Mari Diata nada dinyé di iya.
Traduction
Est venu rendre le monde heureux
[sous-entendu me rendre heureuse]
Soundiata est venu rendre le monde heureux
Mari Diata est venu rendre le monde heureux.
6e chanson : Soundiata s'est armé.
Tôn tâ Diata, répété indéfiniment.
Tôn tâ Manding
Traduction :
Prends le carquois, Diata,
Prends le carquois au Manding
[sous-entendu : pour te distinguer et sauver ton pays].
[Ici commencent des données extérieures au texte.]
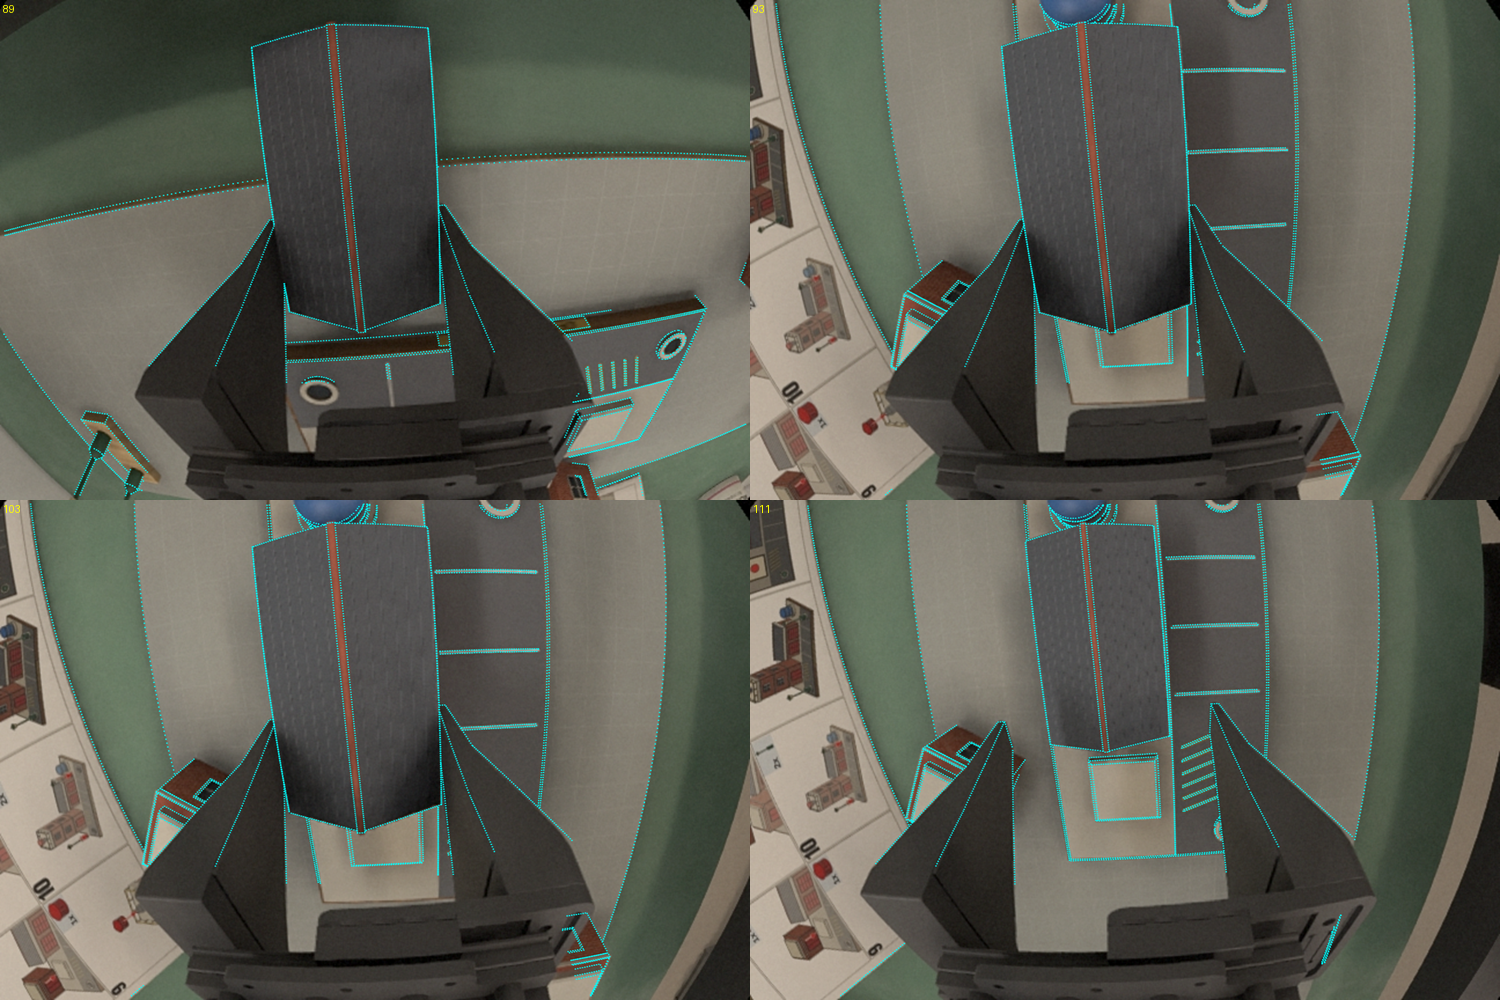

Soundiata déracine un baobab qu'il va mettre devant la case de sa mère ; tandis que la belle voix de Sogolon Konté avait attiré une troupe de femmes qui formaient un joli choeur, Soundiata, pour consoler sa mère et humilier la coépouse de celle-ci, était allé déraciner un baobab feuillu pour le jeter devant la porte de Sogolon Konté en disant :
Mère, voici des feuilles de baobab, désormais les autres femmes du village viendront en chercher chez toi.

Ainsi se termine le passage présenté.